Mandatory arguments:
CTRL_NAME – controller name
NVMe/Virtio IO statistics:
read_ios – number of read commands handled
completed_read_ios – number of read commands completed successfully
err_read_ios – number of read commands completed with error
write_ios – number of write commands handled
completed_write_ios – number of write commands completed successfully
err_write_ios – number of write commands completed with error
flush_ios – number of flush commands handled
completed_flush_ios – number of flush commands completed successfully
err_flush_ios – number of flush commands completed with error
Virtio IO specific statistics:
fatal_ios – number of commands dropped and never completed
outstanding_in_ios – number of outstanding IOs at a given moment
outstanding_in_bdev_ios – number of outstanding IOs at a given moment, pending backend handling
outstanding_to_host_ios – number of outstanding IOs at a given moment, pending DMA handling
Debug Statistics
The following commands are available to examine the controller and queues with more detailed status and information.
When queried frequently, these commands may impact performance and should therefore be called for debug purposes only.
snap_rpc.py controller_nvme_get_debugstat [-c NAME]
snap_rpc.py controller_virtio_blk_get_debugstat [-c NAME]

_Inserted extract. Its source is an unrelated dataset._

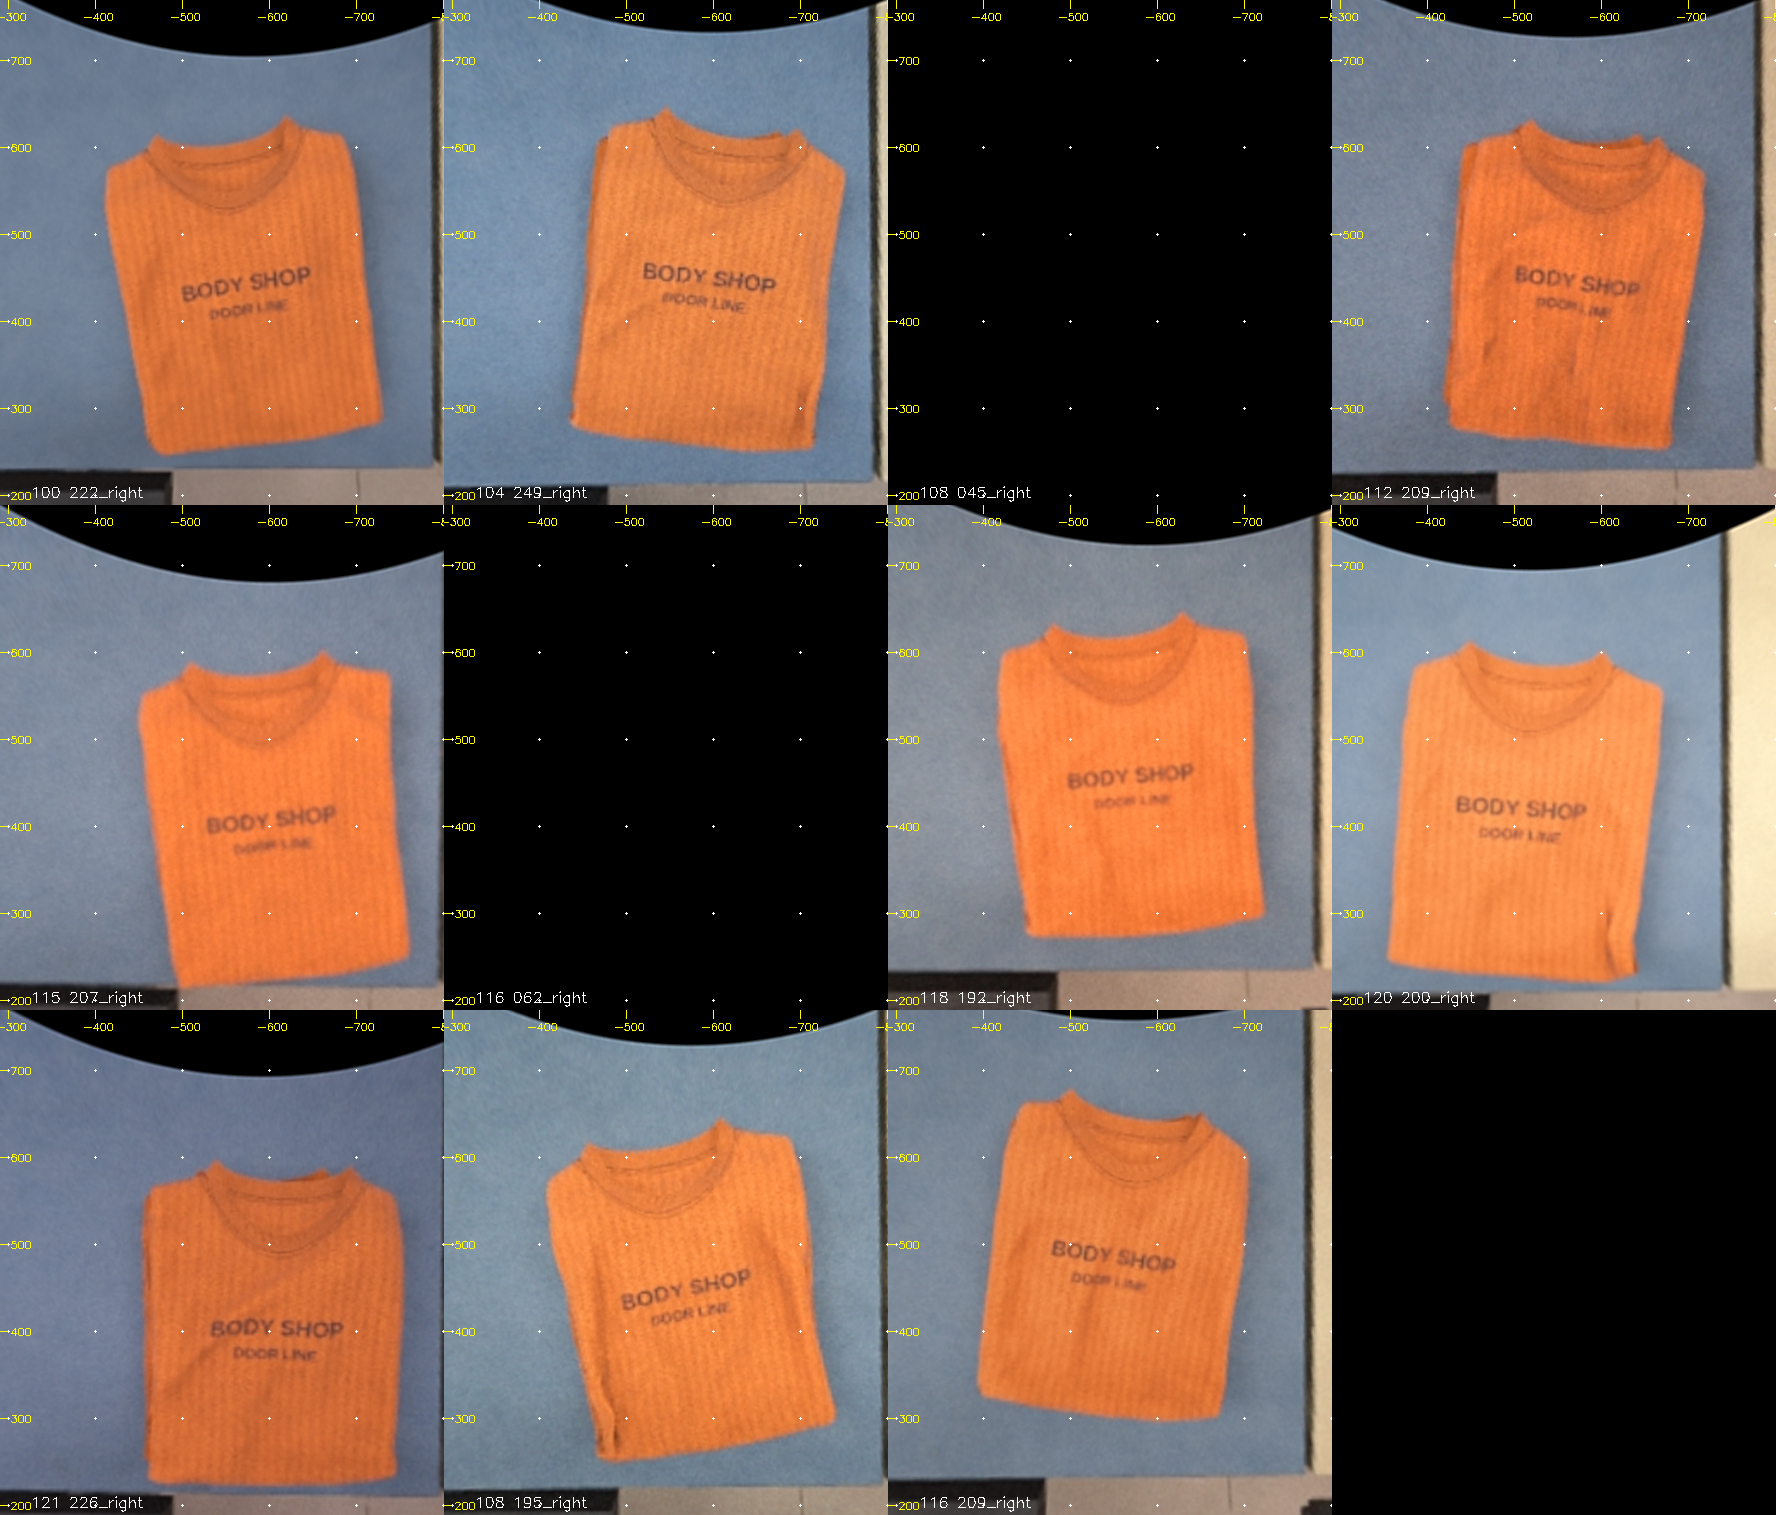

The default initialization scripts /etc/mlnx_snap/spdk_rpc_init.conf and /etc/mlnx_snap/snap_rpc_init.conf allow users to control the startup configuration.
These scripts, which are used for the out-of-box configuration, may be modified by the user to control the SNAP initialization :
The spdk_rpc_init.conf may be modified with the SPDK commands listed under the SPDK Configuration appendix.
The snap_rpc_init.conf may be modified with the snap_rpc commands described throughout this chapter (SNAP Commands).